Румянцев даже обрадовался ему. Исподнее стянул, склонился над тазиком, подмигнул:
— Лей, лей смелее!
Вода обожгла холодом. Офицер крякал от удовольствия и норовил так под струю стать, чтобы до лопаток достала и проняла всего ледяной свежестью.
Через время малое сидел офицер в харчевне, на улицу поглядывал и, посмеиваясь по привычке всегдашней, шутил с хозяином. А тот рад был ему услужить и всё подкладывал и подкладывал вкусное на тарелку. В стакан наливал пополнее. Огонь плясал в камине.
Вдруг, так же как вечером, накануне, колокольчик брякнул, и в харчевню вошли давешние драгуны. Румянцев поспешно лицо над тарелкой опустил. Но всё же приметил, что у вошедшего в харчевню первым лоб припух заметно и под глазами сильные тени явственно проступили.
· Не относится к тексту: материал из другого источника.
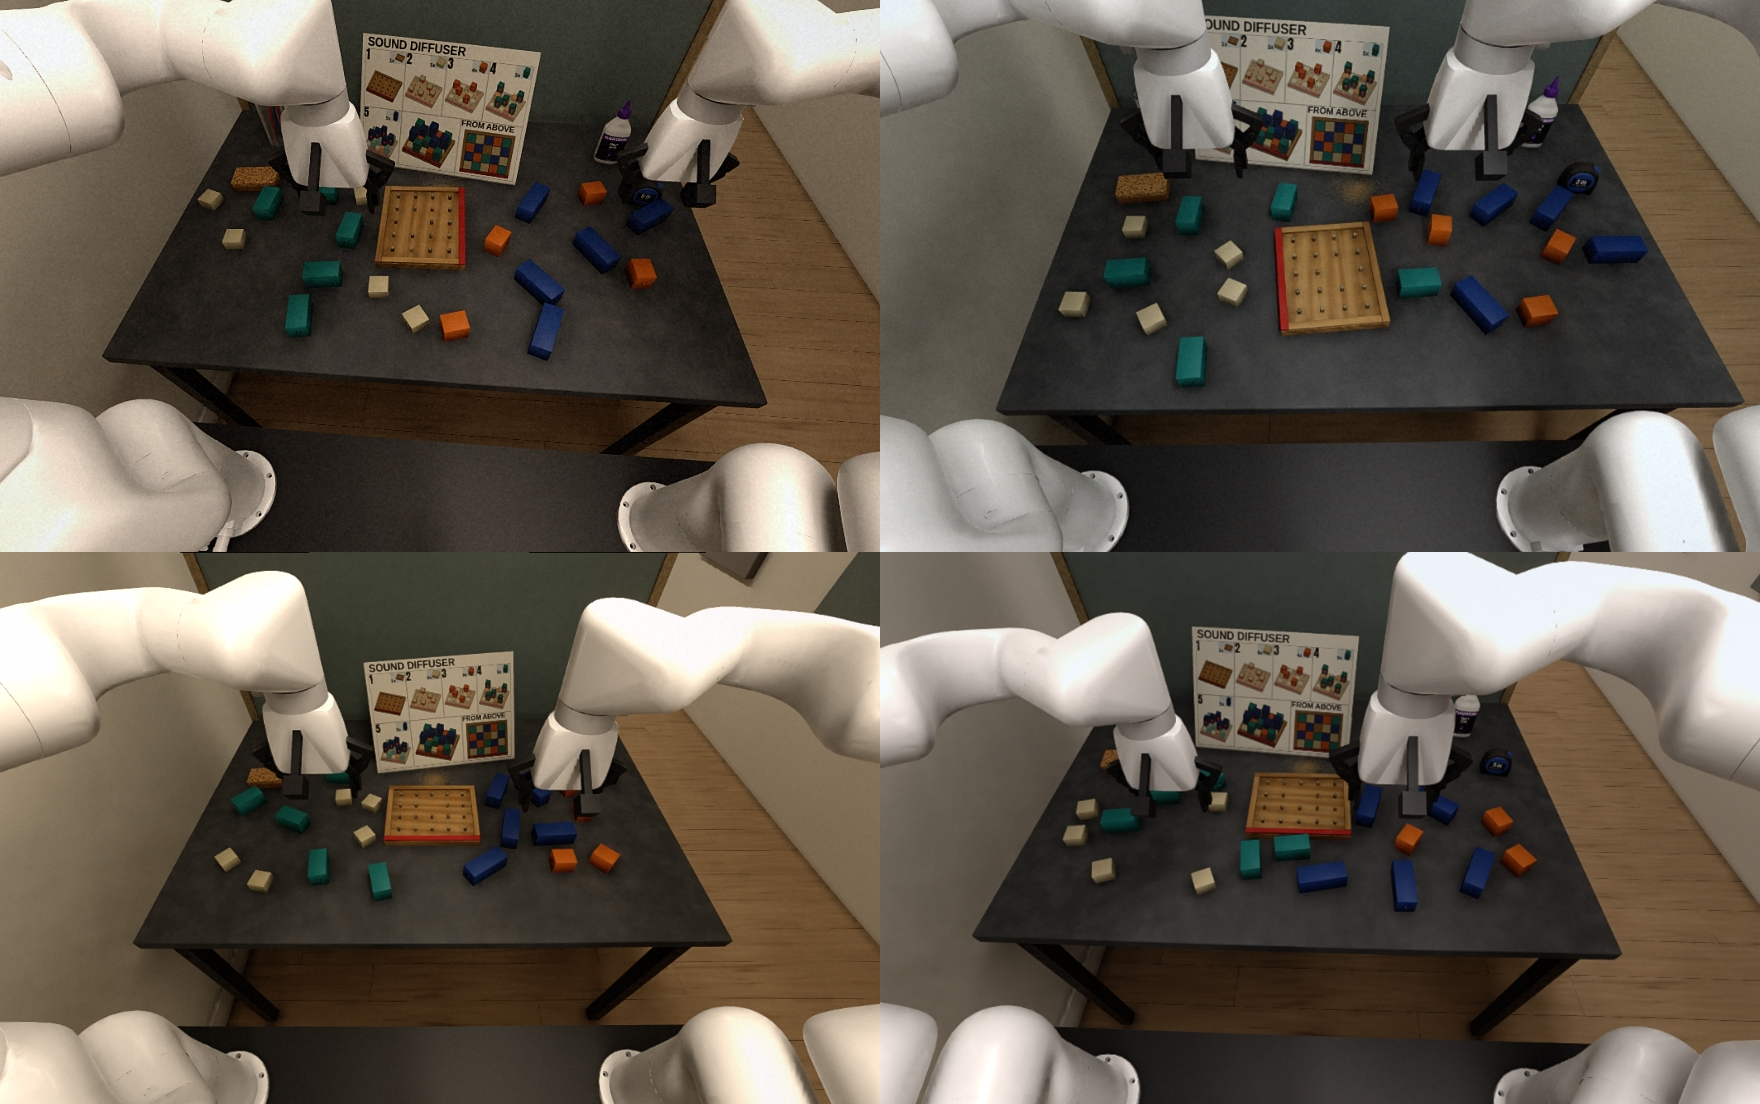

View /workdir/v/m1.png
— Кхм-кхм, — протянул офицер.
Драгуны, на него внимания не обратив, к стойке прошагали бодро и, как вчера, потребовали вина, колбас, ветчины, сыру и зелени.
Румянцев чуть приподнял лицо и разглядел, что и бутыли, и колбасы, и сыр укладывают драгуны в корзины совсем не так, как давеча укладывали. Бутыли они попросили хозяина сенцом переложить, а колбасы и сыр травкой зелёной распорядились укрыть да ещё сверху и водичкой обрызгать.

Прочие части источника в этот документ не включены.